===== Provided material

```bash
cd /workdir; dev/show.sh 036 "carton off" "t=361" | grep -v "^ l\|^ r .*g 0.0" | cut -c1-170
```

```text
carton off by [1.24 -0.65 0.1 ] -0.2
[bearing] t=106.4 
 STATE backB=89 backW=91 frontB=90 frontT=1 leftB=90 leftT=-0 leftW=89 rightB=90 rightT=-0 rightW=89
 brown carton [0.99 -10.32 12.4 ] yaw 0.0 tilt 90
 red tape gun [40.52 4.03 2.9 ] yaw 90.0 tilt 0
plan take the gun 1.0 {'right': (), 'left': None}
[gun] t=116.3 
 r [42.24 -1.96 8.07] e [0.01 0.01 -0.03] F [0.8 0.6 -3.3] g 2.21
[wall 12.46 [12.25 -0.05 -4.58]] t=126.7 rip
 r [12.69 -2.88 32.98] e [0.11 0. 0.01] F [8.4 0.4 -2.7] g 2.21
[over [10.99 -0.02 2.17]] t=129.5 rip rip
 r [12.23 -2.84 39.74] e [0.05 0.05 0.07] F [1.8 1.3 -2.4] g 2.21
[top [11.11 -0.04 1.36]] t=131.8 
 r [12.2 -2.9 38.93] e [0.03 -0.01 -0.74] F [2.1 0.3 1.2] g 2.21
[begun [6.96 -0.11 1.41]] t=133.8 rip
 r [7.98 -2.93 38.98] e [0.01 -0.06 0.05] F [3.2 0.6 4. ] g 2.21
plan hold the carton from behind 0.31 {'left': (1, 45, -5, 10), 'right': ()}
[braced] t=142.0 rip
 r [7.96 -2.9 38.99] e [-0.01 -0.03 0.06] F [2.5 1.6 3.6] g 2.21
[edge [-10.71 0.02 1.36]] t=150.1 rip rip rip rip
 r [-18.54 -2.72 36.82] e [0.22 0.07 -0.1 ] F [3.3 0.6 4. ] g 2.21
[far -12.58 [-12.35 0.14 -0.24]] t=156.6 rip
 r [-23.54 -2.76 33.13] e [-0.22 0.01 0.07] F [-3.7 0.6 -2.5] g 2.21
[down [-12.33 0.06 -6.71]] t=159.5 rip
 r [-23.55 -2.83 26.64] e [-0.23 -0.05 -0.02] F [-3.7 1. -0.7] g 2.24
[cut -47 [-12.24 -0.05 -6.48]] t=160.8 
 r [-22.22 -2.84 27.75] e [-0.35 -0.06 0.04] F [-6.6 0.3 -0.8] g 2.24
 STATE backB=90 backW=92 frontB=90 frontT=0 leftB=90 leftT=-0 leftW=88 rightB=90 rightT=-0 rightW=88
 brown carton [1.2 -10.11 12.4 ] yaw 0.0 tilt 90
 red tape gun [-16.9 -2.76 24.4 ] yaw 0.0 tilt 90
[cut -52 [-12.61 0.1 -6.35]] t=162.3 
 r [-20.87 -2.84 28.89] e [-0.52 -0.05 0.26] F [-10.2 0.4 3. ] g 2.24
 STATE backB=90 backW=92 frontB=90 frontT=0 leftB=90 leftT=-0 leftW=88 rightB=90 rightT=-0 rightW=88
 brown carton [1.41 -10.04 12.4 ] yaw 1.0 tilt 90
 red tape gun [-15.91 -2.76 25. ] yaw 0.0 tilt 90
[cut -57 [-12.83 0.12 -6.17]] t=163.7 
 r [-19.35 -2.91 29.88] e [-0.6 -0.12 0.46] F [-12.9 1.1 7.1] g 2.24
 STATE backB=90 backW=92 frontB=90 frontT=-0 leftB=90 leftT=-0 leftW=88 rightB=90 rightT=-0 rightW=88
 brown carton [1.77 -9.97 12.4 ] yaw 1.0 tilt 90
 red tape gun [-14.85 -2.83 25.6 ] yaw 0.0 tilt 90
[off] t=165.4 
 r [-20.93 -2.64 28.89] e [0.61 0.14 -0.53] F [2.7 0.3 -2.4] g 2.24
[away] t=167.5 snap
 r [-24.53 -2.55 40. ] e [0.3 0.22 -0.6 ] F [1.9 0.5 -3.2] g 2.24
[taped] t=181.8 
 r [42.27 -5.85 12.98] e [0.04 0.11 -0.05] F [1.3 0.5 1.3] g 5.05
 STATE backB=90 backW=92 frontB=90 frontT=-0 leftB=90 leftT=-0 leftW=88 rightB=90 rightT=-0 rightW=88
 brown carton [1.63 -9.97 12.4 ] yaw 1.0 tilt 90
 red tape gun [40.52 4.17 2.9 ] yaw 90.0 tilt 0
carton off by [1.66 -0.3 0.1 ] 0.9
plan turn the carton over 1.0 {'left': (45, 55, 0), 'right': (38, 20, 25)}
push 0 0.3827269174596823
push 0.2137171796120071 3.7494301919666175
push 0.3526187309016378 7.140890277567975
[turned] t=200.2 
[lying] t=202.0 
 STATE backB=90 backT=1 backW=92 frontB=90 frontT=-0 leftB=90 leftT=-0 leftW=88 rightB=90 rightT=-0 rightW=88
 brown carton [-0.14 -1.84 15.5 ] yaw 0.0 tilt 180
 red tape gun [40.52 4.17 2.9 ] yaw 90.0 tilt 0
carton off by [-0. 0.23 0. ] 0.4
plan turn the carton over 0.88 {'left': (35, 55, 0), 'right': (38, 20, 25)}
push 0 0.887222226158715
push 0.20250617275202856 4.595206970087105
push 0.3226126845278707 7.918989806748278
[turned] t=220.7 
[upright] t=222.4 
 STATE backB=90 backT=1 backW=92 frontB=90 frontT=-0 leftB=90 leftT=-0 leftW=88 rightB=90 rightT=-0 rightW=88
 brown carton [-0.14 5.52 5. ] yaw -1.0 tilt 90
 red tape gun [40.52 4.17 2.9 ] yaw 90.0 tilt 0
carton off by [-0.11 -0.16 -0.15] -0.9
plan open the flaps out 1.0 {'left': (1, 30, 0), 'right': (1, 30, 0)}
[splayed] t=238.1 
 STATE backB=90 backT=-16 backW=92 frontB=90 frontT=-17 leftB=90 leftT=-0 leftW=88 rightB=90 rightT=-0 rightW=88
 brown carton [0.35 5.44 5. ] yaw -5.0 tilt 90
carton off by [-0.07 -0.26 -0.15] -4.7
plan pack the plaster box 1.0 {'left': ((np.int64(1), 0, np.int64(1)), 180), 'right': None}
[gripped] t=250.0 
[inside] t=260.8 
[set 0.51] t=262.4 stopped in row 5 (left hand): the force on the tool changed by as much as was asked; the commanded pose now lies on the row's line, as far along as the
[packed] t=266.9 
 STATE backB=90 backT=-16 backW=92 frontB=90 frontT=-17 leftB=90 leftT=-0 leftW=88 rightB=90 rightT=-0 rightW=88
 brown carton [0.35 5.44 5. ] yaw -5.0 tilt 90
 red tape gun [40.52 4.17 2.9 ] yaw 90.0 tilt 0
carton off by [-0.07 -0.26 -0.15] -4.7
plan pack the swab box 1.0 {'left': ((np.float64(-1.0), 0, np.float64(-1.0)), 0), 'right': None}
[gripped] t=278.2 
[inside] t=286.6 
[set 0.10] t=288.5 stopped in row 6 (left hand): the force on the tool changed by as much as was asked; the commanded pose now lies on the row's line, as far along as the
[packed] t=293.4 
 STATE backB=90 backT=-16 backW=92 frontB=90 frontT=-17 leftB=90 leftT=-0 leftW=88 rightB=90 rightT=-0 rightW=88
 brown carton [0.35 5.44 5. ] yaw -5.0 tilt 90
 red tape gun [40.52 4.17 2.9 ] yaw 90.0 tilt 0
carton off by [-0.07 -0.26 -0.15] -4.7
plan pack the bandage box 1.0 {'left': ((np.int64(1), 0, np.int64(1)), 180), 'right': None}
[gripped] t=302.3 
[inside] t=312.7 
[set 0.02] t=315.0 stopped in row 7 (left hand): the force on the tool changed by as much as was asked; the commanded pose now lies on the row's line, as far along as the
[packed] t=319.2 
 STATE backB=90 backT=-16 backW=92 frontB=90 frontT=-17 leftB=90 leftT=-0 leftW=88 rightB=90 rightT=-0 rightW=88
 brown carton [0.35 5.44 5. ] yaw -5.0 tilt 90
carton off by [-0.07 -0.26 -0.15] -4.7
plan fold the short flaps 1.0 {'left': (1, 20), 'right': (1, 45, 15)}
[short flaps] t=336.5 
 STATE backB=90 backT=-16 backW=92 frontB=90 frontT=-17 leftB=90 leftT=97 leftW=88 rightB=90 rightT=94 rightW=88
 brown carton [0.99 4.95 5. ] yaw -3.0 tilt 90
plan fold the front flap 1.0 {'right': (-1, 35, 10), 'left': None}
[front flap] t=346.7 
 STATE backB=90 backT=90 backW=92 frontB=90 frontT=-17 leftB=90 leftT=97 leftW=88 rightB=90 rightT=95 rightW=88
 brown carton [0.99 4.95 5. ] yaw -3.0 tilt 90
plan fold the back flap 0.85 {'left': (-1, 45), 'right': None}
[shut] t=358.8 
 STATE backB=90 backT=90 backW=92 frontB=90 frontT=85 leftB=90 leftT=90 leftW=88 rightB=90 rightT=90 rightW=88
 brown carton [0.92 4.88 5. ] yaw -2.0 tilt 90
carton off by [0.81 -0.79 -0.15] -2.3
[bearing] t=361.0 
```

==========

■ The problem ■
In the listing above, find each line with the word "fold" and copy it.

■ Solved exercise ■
plan fold the short flaps 1.0 {'left': (1, 20), 'right': (1, 45, 15)}
plan fold the front flap 1.0 {'right': (-1, 35, 10), 'left': None}
plan fold the back flap 0.85 {'left': (-1, 45), 'right': None}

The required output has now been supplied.